Leur cour, faite le soir dans ce lieu triste, au bruit continuel de la mer, et avec cette préoccupation un peu enfiévrée de la marche du temps, prenait de tout cela quelque chose de particulier et de presque sombre. Ils étaient des amoureux différents des autres, plus graves, plus inquiets dans leur amour.
Il ne disait toujours pas ce qu’il avait eu pendant deux ans contre elle et, quand il était reparti le soir, ce mystère tourmentait Gaud. Pourtant il l’aimait bien, elle en était sûre.
C’était vrai, qu’il l’avait de tout temps aimée, mais pas comme à présent: cela augmentait dans son coeur et dans sa tête comme une marée, qui monte, jusqu’à tout remplir. Il n’avait jamais connu cette manière d’aimer quelqu’un.

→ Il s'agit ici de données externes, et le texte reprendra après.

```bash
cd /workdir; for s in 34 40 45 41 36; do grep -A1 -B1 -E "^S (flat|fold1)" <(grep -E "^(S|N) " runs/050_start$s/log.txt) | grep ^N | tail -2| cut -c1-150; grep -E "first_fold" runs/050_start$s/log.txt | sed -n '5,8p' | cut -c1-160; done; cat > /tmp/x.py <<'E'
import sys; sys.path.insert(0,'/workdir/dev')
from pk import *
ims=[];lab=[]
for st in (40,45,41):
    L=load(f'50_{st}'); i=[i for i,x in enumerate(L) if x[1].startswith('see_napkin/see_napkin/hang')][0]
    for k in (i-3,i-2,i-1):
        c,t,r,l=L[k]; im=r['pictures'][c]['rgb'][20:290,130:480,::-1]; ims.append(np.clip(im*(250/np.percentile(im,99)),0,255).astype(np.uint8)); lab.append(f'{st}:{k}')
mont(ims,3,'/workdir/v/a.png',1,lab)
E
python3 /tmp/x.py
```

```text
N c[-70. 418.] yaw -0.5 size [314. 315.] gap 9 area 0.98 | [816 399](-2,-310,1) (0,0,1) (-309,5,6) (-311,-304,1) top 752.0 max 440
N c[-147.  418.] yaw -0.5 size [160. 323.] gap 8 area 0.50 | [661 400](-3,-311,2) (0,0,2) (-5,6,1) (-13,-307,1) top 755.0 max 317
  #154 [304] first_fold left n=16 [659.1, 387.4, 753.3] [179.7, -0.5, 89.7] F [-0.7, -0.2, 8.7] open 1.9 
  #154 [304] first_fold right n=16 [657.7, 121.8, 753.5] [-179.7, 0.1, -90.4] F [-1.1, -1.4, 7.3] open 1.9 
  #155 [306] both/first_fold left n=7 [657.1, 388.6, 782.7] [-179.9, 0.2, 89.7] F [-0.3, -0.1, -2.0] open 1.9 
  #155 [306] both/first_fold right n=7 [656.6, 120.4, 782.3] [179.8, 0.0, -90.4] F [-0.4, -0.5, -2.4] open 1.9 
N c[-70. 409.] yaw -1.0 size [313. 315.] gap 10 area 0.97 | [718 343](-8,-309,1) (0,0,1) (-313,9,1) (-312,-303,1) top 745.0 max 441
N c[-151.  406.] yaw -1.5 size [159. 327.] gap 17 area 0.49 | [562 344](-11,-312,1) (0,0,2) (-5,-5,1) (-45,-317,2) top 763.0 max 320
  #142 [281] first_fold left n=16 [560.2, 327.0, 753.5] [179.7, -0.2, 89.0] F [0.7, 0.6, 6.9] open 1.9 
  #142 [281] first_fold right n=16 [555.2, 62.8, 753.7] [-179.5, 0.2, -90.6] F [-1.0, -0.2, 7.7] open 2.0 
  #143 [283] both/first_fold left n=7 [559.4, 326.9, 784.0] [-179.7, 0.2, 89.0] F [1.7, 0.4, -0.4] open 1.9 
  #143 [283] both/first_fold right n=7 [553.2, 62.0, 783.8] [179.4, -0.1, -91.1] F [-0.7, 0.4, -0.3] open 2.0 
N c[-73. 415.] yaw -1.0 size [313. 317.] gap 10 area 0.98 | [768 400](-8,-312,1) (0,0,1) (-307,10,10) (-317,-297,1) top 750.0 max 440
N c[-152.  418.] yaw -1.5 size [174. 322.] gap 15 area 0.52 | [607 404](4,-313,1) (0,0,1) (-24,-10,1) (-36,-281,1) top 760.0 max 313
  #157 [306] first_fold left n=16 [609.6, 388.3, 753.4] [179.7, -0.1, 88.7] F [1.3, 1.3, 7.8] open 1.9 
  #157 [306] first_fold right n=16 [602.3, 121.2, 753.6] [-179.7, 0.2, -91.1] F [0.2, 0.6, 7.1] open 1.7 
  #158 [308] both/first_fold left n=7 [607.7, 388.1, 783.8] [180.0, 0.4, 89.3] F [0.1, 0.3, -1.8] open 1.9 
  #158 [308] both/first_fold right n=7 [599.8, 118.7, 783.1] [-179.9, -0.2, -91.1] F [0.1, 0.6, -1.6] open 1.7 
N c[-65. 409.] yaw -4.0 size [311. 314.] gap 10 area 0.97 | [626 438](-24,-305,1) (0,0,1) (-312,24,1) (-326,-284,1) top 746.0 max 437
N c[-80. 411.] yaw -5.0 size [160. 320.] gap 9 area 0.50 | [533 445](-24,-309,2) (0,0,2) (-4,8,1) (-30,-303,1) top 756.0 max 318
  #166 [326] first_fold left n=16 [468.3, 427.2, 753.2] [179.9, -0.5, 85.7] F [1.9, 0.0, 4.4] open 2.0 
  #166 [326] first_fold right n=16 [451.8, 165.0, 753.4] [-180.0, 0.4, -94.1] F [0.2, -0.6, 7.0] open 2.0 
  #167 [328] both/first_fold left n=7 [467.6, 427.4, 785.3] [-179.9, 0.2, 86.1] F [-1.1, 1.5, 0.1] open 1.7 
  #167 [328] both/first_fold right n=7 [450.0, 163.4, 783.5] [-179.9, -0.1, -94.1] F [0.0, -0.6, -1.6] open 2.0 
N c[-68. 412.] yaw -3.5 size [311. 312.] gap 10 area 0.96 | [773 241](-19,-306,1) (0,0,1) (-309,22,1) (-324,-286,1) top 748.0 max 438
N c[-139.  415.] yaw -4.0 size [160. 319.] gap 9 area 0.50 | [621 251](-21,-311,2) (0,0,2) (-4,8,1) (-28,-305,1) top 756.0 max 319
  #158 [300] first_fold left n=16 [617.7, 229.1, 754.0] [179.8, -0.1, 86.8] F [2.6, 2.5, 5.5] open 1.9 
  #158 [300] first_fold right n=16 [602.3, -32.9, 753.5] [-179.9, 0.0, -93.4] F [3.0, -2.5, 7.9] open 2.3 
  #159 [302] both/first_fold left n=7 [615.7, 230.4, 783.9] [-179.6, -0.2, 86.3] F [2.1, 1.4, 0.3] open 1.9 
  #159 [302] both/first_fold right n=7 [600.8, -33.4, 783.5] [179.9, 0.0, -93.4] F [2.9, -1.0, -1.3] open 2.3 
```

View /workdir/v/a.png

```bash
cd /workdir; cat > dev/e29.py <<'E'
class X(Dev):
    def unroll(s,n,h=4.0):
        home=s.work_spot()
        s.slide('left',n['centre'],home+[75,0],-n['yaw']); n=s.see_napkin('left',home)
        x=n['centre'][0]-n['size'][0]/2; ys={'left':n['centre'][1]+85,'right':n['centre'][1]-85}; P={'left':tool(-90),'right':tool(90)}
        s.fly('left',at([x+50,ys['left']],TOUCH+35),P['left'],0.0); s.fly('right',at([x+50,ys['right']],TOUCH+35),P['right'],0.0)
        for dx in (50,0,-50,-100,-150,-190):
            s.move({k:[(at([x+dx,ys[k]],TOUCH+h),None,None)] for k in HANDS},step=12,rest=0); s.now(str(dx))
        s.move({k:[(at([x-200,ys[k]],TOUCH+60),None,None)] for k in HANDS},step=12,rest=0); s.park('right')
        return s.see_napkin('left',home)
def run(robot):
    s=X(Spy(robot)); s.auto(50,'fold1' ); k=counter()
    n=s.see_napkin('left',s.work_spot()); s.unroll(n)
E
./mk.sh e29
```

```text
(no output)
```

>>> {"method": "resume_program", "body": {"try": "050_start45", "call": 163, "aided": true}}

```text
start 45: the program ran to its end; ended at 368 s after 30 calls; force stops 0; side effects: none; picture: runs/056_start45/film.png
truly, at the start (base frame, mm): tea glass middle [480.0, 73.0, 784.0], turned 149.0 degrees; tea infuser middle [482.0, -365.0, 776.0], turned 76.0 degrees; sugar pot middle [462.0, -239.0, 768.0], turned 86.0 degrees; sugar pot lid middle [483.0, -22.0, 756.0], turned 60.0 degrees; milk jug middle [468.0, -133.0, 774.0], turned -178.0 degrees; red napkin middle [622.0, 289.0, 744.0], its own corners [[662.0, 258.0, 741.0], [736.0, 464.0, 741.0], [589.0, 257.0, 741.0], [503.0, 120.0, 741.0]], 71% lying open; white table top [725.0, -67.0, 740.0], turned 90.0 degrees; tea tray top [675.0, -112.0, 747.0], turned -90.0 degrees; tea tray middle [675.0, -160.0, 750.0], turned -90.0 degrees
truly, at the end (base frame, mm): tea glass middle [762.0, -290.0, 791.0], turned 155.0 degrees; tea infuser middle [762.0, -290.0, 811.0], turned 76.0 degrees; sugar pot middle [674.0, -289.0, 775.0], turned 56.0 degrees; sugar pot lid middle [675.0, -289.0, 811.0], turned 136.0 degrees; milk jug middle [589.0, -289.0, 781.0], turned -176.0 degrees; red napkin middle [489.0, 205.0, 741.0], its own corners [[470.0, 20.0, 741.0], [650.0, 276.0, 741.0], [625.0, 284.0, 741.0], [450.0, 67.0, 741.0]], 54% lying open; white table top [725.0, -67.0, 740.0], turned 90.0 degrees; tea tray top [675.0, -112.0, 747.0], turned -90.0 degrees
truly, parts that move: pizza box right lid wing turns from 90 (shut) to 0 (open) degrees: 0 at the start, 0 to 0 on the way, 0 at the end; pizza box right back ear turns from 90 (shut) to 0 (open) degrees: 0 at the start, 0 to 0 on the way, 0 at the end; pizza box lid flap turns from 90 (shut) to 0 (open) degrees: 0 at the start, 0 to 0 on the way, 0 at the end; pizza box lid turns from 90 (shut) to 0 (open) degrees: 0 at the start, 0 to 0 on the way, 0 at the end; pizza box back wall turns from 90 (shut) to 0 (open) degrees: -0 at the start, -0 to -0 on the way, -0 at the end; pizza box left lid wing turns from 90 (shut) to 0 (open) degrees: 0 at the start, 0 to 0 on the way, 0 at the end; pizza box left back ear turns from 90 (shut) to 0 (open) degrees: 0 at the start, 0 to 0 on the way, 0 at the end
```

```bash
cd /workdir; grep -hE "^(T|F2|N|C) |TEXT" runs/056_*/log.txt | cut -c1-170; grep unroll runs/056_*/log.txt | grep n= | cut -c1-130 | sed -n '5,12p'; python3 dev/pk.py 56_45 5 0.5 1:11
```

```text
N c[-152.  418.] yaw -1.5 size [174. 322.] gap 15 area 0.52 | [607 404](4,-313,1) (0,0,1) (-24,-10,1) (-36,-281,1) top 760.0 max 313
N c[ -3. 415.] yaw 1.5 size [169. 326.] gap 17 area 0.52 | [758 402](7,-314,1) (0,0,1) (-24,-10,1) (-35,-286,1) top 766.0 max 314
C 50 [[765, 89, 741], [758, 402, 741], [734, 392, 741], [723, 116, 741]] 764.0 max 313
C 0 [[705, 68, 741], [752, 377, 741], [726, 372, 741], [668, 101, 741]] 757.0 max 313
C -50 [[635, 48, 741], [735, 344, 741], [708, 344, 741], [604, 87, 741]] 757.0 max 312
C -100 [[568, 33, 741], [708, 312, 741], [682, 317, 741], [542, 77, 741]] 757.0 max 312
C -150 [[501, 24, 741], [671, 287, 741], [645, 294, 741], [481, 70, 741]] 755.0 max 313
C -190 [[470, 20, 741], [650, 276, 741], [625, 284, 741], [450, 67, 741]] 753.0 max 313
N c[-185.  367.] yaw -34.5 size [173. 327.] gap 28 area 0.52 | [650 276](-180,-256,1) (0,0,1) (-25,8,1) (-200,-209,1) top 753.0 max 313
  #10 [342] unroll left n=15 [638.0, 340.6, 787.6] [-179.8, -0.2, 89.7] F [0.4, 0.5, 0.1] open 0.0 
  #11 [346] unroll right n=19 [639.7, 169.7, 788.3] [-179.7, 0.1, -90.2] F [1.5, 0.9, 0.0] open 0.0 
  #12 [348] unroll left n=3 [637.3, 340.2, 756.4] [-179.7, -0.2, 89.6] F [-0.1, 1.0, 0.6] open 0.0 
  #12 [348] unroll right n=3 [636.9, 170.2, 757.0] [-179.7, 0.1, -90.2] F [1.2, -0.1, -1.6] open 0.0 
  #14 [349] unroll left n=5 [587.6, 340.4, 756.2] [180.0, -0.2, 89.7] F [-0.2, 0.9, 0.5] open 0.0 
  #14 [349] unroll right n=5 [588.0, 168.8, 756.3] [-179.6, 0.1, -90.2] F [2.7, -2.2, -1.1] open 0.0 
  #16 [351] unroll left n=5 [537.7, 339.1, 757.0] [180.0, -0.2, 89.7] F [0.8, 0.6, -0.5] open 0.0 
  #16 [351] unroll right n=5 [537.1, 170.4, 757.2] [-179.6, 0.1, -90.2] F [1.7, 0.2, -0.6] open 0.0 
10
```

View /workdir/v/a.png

De temps en temps, sur le banc de pierre, il s’allongeait, presque étendu, jetait la tête sur les genoux de Gaud, par câlinerie d’enfant pour se faire caresser, et puis se redressait bien vite, par convenance. Il eût aimé se coucher par terre à ses pieds, et rester là, le front appuyé sur le bas de sa robe. En dehors de ce baiser de frère qu’il lui donnait en arrivant et en partant, il n’osait pas l’embrasser. Il adorait le je ne sais quoi invisible qui était en elle, qui était son âme, qui se manifestait à lui dans le son pur et tranquille de sa voix, dans l’expression de son sourire, dans son beau regard limpide...
Et dire qu’elle était en même temps une femme de chair, plus belle et plus désirable qu’aucune autre; qu’elle lui appartiendrait bientôt d’une manière aussi complète que ses maîtresses d’avant, sans cesser pour cela d’être elle-même!... Cette idée le faisait frissonner jusqu’aux moelles profondes; il ne concevait pas bien d’avance ce que serait une pareille ivresse, mais il n’y arrêtait pas sa pensée, par respect, se demandant presque s’il oserait commettre ce délicieux sacrilège...
Chapitre V
Un soir de pluie, ils étaient assis près l’un de l’autre dans la cheminée, et leur grand’mère Yvonne dormait en face d’eux. La flamme qui dansait dans les branchages du foyer faisait promener au plafond noir leurs ombres agrandies.
Ils se parlaient bien bas, comme font tous les amoureux. Mais il y avait, ce soir-là, de longs silences embarrassés, dans leur causerie. Lui surtout ne disait presque rien, et baissait la tête avec un demi-sourire, cherchant à se dérober aux regards de Gaud.
C’est qu’elle l’avait pressé de questions, toute la soirée, sur ce mystère qu’il n’y avait pas moyen de lui faire dire, et cette fois il se voyait pris: elle était trop fine et trop décidée à savoir; aucun faux-fuyant ne le tirerait plus de ce mauvais pas.
— De méchants propos, qu’on avait tenus sur mon compte? demandait-elle.